This recipe creates a classic and incredibly comforting Creamy Baked Mac and Cheese. Cooked macaroni pasta is enveloped in a rich and cheesy sauce, often made with a roux base and a blend of cheeses, then topped with more cheese and baked until bubbly and golden brown. It’s a quintessential comfort food that’s perfect as a side dish or a main course.
Ingredients:
- 1 pound elbow macaroni (or other short pasta shape)
- 6 tablespoons unsalted butter
- 1/2 cup all-purpose flour
- 4 cups whole milk (or a mix of milk and half-and-half)
- 1 teaspoon salt (or to taste)
- 1/2 teaspoon black pepper (or to taste)
- 1/4 teaspoon nutmeg (optional)
- 4 cups (about 16 ounces) shredded cheddar cheese (sharp or mild, or a blend)
- 1 cup (about 4 ounces) shredded Gruyere, Monterey Jack, or other melting cheese (optional, for extra creaminess and flavor)
- Optional topping: 1/2 cup breadcrumbs (panko or regular) mixed with 2 tablespoons melted butter
Instructions:
- Preheat Oven and Prepare Dish: Preheat oven to 375°F (190°C). Grease a 9×13 inch baking dish or a similar-sized oven-safe dish.
- Cook Macaroni: Cook the macaroni according to package directions until al dente. Drain well and set aside.

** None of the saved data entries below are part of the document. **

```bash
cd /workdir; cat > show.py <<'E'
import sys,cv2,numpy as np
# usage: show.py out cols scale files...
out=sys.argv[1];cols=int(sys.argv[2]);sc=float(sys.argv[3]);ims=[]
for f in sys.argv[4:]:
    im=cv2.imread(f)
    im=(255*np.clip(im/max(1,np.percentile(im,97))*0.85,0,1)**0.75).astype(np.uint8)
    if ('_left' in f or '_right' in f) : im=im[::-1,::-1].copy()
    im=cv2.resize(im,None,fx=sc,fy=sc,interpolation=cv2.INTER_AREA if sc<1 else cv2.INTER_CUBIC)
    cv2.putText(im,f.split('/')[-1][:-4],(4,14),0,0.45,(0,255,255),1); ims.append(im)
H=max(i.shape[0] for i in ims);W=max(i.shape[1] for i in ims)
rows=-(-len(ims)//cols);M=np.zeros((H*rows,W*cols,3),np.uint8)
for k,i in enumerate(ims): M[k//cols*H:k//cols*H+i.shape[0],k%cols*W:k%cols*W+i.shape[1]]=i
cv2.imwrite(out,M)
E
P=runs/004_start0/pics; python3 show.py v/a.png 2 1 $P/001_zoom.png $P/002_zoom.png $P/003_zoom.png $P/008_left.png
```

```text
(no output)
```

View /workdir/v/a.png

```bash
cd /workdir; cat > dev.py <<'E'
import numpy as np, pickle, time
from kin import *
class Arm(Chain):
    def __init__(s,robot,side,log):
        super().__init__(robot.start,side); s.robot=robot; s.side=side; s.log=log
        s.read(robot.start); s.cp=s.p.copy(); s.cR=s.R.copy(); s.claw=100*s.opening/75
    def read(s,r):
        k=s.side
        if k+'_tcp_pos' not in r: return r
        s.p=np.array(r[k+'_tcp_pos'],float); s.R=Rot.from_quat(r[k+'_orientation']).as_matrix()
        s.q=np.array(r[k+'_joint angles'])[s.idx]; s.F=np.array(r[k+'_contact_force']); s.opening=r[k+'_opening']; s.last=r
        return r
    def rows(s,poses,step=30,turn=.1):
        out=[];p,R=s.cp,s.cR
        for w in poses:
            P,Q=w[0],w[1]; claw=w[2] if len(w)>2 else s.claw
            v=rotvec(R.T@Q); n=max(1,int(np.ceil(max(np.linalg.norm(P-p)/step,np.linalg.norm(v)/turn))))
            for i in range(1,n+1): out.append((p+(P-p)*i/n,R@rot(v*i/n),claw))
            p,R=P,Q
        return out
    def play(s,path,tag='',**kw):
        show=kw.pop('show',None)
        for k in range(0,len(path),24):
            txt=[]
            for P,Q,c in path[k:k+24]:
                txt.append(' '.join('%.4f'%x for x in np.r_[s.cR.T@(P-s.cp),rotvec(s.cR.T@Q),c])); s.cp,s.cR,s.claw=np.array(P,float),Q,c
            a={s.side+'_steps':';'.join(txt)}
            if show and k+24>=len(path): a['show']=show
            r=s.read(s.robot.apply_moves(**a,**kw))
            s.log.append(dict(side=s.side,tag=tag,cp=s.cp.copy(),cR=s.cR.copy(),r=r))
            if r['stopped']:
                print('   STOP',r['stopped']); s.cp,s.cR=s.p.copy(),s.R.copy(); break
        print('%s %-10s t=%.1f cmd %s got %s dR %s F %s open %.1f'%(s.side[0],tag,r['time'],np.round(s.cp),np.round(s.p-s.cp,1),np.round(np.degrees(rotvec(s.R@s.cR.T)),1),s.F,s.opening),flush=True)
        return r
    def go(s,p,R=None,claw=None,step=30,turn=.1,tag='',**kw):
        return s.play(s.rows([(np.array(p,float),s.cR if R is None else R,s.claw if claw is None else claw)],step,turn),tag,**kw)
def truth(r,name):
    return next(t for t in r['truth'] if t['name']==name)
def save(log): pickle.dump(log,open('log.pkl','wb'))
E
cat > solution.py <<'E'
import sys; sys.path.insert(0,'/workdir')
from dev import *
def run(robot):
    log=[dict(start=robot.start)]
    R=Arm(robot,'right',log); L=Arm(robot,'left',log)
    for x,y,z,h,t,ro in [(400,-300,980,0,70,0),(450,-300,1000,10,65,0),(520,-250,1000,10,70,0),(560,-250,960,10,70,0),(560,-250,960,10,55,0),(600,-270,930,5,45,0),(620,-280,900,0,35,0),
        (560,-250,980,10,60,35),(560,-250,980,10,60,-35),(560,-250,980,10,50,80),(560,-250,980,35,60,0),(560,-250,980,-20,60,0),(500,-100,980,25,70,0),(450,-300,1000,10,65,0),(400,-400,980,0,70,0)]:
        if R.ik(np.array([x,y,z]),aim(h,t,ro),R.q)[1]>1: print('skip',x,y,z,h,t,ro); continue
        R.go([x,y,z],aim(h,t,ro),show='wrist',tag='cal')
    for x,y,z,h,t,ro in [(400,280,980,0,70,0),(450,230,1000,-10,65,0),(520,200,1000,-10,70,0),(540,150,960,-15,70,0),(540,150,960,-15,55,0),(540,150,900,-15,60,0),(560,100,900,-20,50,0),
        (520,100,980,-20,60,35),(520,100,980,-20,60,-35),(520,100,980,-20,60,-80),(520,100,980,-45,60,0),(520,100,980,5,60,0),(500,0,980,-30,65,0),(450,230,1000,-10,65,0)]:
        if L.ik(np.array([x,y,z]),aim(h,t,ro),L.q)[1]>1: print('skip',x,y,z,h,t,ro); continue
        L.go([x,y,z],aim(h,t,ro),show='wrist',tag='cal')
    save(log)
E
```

- Make the Roux: While the macaroni is cooking, melt the butter in a large saucepan over medium heat. Whisk in the flour and cook for 1-2 minutes, stirring constantly, to form a smooth paste (roux).
- Make the Cheese Sauce: Gradually whisk in the milk (or milk and half-and-half) into the roux until smooth. Continue whisking constantly until the sauce thickens and comes to a gentle simmer. This should take about 5-7 minutes.
- Season the Sauce: Remove the saucepan from the heat and stir in the salt, pepper, and nutmeg (if using).
- Add the Cheese: Gradually add about 3 cups of the shredded cheddar cheese (and the optional Gruyere/Jack cheese), stirring constantly until the cheese is completely melted and the sauce is smooth and creamy. Reserve the remaining 1 cup of cheddar cheese for the topping.
- Combine Pasta and Sauce: Add the cooked and drained macaroni to the cheese sauce in the saucepan. Stir well to ensure the pasta is evenly coated.
- Transfer to Baking Dish: Pour the macaroni and cheese mixture into the prepared baking dish and spread it evenly.
- Add Topping (Optional): If using a breadcrumb topping, mix the breadcrumbs with the melted butter and sprinkle evenly over the macaroni and cheese.
- Bake: Sprinkle the remaining 1 cup of shredded cheddar cheese evenly over the top of the macaroni and cheese (and the breadcrumbs, if using). Bake for 20-25 minutes, or until the topping is golden brown and bubbly.
- Cool Slightly and Serve: Let the baked mac and cheese stand for a few minutes before serving. It will be very hot and melty right out of the oven.
Tips and Notes:
- Cheese Variations: Feel free to experiment with different types of cheese for a variety of flavors. Colby, Fontina, and Gouda are also good melting cheeses.
- Milk Fat Content: Using whole milk or a combination of milk and half-and-half will result in a richer and creamier sauce.
- Don’t Overcook Pasta: Cooking the macaroni al dente ensures it doesn’t become mushy after baking.
- Breadcrumb Topping: The breadcrumb topping adds a nice textural contrast. You can also add seasonings like garlic powder or paprika to the breadcrumbs.
- Make Ahead: You can assemble the mac and cheese in the baking dish ahead of time, cover it, and refrigerate it for up to 24 hours before baking. Add about 10-15 minutes to the baking time if starting from cold.
- Storage: Leftover baked mac and cheese can be stored in an airtight container in the refrigerator for up to 3-4 days. Reheat in the oven or microwave.
Enjoy this classic and comforting Creamy Baked Mac and Cheese!